Target activity in primary screen: IC 50 < 1 uM
Selectivity: IC 50 > 20 uM in TNF-a and Il1-b stimulated cells
Biological Mode of Action: cellular
Cellular Toxicity: Selectively toxic to LCL's at IC50 < 1 uM
Functional Groups to be avoided:
1. Chemically reactive groups
2.Metabolically labile groups
3. pH sensitive or hydrolytically unstable groups
Chemical Solubility Criteria: > 20 uM in PBS
Epstein-Barr Virus, LMP1, Latent Membrane Protein 1, NF-kappaB, NF-kB, lymphoproliferative disorder
Nuclear Factor kappaB (NF-kappaB) is a family of transcription factors implicated in the development and progression of multiple cancers. NF-kappaB drives both growth, anti-apoptotic and metabolic programs important for cell proliferation, differentiation and survival. Multiple receptors can activate NF-kappaB through 'canonical' or 'non-canonical' signal transduction pathways. Multiple immune cytokines activate NF-kappaB, including the pro-inflammatory cytokines TNF-a and IL1-b. NF-kappaB activation by oncogenic viruses or as a consequence of mutations in human cancers frequently underlies malignant cell growth. NF-kappaB hyperactivation is a salient feature of numerous lymphoproliferative disorders, including diffuse large B cell lymphoma (DLBCL), Hodgkin disease, and multiple myeloma. The genetic basis for elevated NF-kappaB activity in these cancers remains largely unknown, though appears to arise at least in part from mutation of key NF-kappaB pathway regulators. NF-kappaB pathway components are therefore promising targets for the development of rational chemotherapeutic agents.

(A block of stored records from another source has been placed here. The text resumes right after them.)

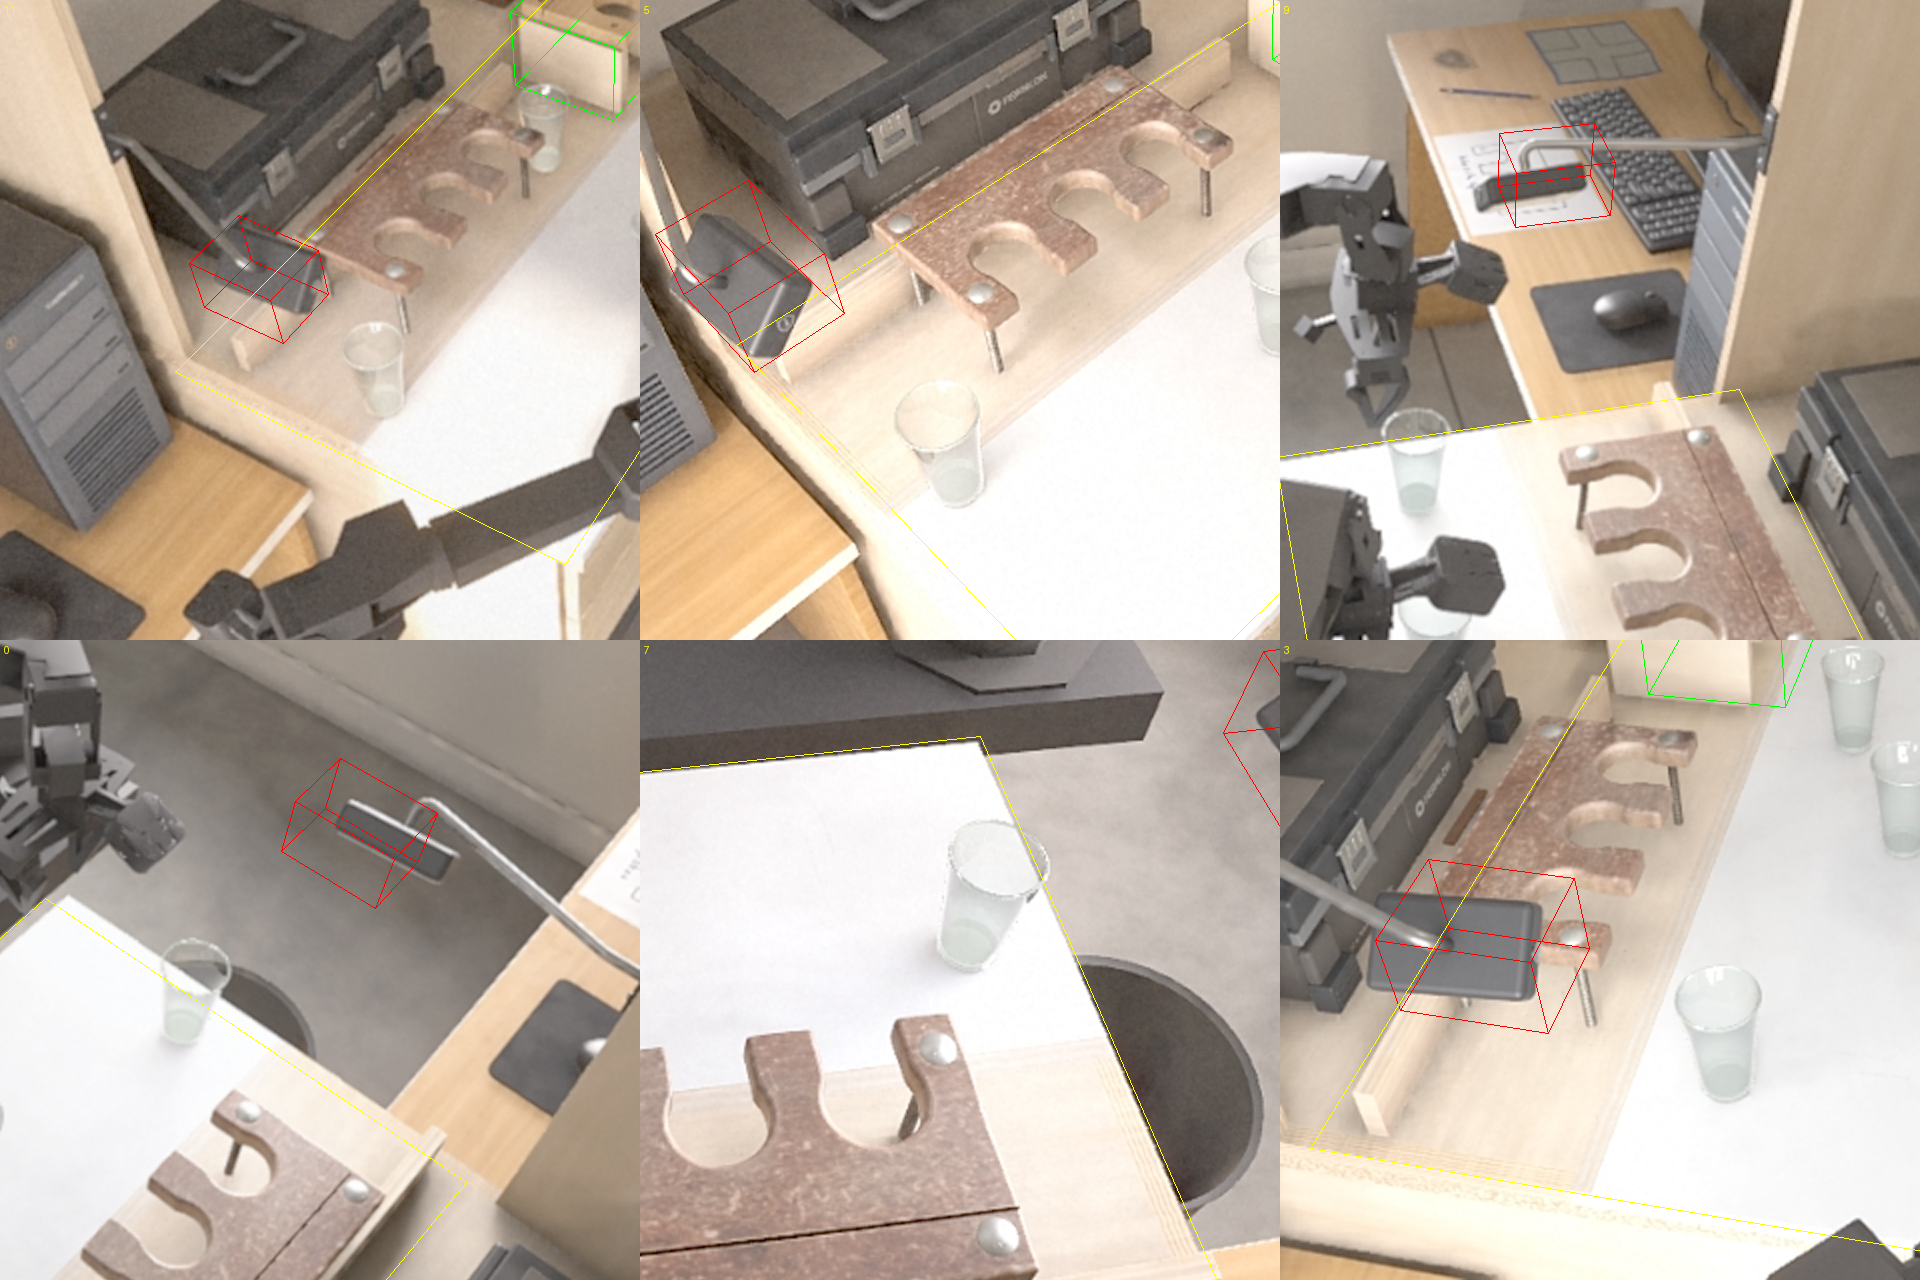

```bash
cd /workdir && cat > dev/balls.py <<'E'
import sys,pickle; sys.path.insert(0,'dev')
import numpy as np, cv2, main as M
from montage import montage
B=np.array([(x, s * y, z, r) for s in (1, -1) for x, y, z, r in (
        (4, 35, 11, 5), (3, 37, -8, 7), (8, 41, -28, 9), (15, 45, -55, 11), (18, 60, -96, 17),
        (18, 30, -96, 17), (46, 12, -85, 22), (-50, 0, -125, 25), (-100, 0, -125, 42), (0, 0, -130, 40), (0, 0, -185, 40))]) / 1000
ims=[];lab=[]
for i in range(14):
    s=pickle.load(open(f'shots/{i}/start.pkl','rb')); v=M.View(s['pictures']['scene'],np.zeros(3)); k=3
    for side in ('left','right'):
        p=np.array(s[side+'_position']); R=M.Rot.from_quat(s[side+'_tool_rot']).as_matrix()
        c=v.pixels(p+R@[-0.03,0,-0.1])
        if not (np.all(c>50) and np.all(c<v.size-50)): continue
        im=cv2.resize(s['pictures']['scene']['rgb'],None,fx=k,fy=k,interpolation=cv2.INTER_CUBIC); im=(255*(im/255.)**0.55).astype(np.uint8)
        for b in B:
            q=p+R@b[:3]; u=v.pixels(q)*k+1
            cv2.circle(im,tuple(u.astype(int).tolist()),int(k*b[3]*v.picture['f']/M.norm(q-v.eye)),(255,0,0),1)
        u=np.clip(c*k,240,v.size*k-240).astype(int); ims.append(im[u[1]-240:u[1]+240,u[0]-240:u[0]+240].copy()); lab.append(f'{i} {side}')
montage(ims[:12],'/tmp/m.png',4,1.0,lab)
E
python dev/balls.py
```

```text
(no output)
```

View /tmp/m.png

Epstein-Barr Virus (EBV) is a ubiquitous Herpesvirus that is an important cause of Hodgkin's Disease, other Lymphoproliferative Diseases, and Nasopharyngeal Carcinoma. EBV infection mimics NF-kappaB hyperactivation states present in many malignancies. The EBV oncoprotein LMP1 (Latent Membrane Protein 1) constitutively activates both canonical and noncanonical NF-kB pathways in a ligand-independent fashion. LMP1 is expressed in most EBV-associated lymphoproliferative and epithelial malignancies. LMP1 activates NF-kappaB via two cytoplasmic signaling domains. The membrane proximal "TES1" domain activates a non-canonical NF-kappaB pathway, while the membrane distal "TES2" domain activates canonical NF-kappaB. EBV-transformed B cells require persistent NF-kappaB activation for growth and survival, and rapidly undergo apoptosis upon expression of a dominant-negative NF-kappaB super-repressor. Cellular factors that mediate LMP1 effects therefore constitute potential targets for rational therapeutic intervention.